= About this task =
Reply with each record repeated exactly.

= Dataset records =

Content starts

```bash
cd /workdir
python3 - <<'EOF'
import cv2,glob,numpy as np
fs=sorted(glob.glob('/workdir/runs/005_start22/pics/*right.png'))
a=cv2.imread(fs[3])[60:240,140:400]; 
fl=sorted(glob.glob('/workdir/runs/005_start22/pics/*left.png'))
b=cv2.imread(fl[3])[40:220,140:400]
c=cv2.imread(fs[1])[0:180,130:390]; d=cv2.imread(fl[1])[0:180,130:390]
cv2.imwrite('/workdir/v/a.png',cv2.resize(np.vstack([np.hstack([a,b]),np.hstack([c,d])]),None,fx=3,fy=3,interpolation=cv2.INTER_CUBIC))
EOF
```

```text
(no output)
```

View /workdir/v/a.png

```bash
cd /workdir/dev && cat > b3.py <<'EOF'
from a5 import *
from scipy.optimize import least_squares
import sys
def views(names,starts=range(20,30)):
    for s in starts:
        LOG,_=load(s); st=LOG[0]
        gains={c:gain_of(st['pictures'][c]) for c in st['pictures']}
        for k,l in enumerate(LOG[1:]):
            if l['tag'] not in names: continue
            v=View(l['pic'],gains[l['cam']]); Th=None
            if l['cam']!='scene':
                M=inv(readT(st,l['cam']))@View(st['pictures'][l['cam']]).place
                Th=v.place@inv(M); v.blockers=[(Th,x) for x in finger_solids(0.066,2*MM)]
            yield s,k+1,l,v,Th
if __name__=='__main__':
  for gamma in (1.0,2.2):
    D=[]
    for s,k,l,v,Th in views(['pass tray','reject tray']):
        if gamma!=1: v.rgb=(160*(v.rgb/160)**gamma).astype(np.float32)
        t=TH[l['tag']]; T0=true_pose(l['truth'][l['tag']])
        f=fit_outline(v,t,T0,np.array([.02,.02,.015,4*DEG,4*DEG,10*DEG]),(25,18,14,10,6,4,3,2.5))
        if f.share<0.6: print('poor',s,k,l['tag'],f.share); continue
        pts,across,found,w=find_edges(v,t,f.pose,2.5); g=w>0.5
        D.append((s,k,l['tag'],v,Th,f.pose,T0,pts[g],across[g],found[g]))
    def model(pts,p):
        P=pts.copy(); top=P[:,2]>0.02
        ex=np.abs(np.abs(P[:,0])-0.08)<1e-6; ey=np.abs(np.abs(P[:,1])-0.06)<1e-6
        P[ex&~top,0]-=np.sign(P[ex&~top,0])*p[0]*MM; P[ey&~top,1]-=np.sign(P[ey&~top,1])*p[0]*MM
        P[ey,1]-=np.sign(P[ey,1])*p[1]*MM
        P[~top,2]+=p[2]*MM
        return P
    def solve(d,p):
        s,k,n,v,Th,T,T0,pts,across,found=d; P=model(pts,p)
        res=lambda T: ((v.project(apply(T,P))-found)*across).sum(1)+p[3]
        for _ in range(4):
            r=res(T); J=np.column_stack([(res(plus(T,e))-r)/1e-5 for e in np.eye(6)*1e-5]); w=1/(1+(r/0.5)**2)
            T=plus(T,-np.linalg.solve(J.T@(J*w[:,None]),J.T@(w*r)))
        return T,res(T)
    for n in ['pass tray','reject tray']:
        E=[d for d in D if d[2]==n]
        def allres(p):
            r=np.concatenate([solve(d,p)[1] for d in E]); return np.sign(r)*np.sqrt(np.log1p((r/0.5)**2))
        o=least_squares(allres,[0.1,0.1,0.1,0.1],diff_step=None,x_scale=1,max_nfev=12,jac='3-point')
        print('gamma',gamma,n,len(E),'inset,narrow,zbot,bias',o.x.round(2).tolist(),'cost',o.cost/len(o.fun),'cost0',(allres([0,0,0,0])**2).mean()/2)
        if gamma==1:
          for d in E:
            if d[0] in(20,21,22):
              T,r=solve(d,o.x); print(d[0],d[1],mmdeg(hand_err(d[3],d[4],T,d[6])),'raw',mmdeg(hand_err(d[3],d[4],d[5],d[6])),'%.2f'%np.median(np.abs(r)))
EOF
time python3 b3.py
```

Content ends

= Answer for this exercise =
```bash
cd /workdir
python3 - <<'EOF'
import cv2,glob,numpy as np
fs=sorted(glob.glob('/workdir/runs/005_start22/pics/*right.png'))
a=cv2.imread(fs[3])[60:240,140:400]; 
fl=sorted(glob.glob('/workdir/runs/005_start22/pics/*left.png'))
b=cv2.imread(fl[3])[40:220,140:400]
c=cv2.imread(fs[1])[0:180,130:390]; d=cv2.imread(fl[1])[0:180,130:390]
cv2.imwrite('/workdir/v/a.png',cv2.resize(np.vstack([np.hstack([a,b]),np.hstack([c,d])]),None,fx=3,fy=3,interpolation=cv2.INTER_CUBIC))
EOF
```

```text
(no output)
```

View /workdir/v/a.png

```bash
cd /workdir/dev && cat > b3.py <<'EOF'
from a5 import *
from scipy.optimize import least_squares
import sys
def views(names,starts=range(20,30)):
    for s in starts:
        LOG,_=load(s); st=LOG[0]
        gains={c:gain_of(st['pictures'][c]) for c in st['pictures']}
        for k,l in enumerate(LOG[1:]):
            if l['tag'] not in names: continue
            v=View(l['pic'],gains[l['cam']]); Th=None
            if l['cam']!='scene':
                M=inv(readT(st,l['cam']))@View(st['pictures'][l['cam']]).place
                Th=v.place@inv(M); v.blockers=[(Th,x) for x in finger_solids(0.066,2*MM)]
            yield s,k+1,l,v,Th
if __name__=='__main__':
  for gamma in (1.0,2.2):
    D=[]
    for s,k,l,v,Th in views(['pass tray','reject tray']):
        if gamma!=1: v.rgb=(160*(v.rgb/160)**gamma).astype(np.float32)
        t=TH[l['tag']]; T0=true_pose(l['truth'][l['tag']])
        f=fit_outline(v,t,T0,np.array([.02,.02,.015,4*DEG,4*DEG,10*DEG]),(25,18,14,10,6,4,3,2.5))
        if f.share<0.6: print('poor',s,k,l['tag'],f.share); continue
        pts,across,found,w=find_edges(v,t,f.pose,2.5); g=w>0.5
        D.append((s,k,l['tag'],v,Th,f.pose,T0,pts[g],across[g],found[g]))
    def model(pts,p):
        P=pts.copy(); top=P[:,2]>0.02
        ex=np.abs(np.abs(P[:,0])-0.08)<1e-6; ey=np.abs(np.abs(P[:,1])-0.06)<1e-6
        P[ex&~top,0]-=np.sign(P[ex&~top,0])*p[0]*MM; P[ey&~top,1]-=np.sign(P[ey&~top,1])*p[0]*MM
        P[ey,1]-=np.sign(P[ey,1])*p[1]*MM
        P[~top,2]+=p[2]*MM
        return P
    def solve(d,p):
        s,k,n,v,Th,T,T0,pts,across,found=d; P=model(pts,p)
        res=lambda T: ((v.project(apply(T,P))-found)*across).sum(1)+p[3]
        for _ in range(4):
            r=res(T); J=np.column_stack([(res(plus(T,e))-r)/1e-5 for e in np.eye(6)*1e-5]); w=1/(1+(r/0.5)**2)
            T=plus(T,-np.linalg.solve(J.T@(J*w[:,None]),J.T@(w*r)))
        return T,res(T)
    for n in ['pass tray','reject tray']:
        E=[d for d in D if d[2]==n]
        def allres(p):
            r=np.concatenate([solve(d,p)[1] for d in E]); return np.sign(r)*np.sqrt(np.log1p((r/0.5)**2))
        o=least_squares(allres,[0.1,0.1,0.1,0.1],diff_step=None,x_scale=1,max_nfev=12,jac='3-point')
        print('gamma',gamma,n,len(E),'inset,narrow,zbot,bias',o.x.round(2).tolist(),'cost',o.cost/len(o.fun),'cost0',(allres([0,0,0,0])**2).mean()/2)
        if gamma==1:
          for d in E:
            if d[0] in(20,21,22):
              T,r=solve(d,o.x); print(d[0],d[1],mmdeg(hand_err(d[3],d[4],T,d[6])),'raw',mmdeg(hand_err(d[3],d[4],d[5],d[6])),'%.2f'%np.median(np.abs(r)))
EOF
time python3 b3.py
```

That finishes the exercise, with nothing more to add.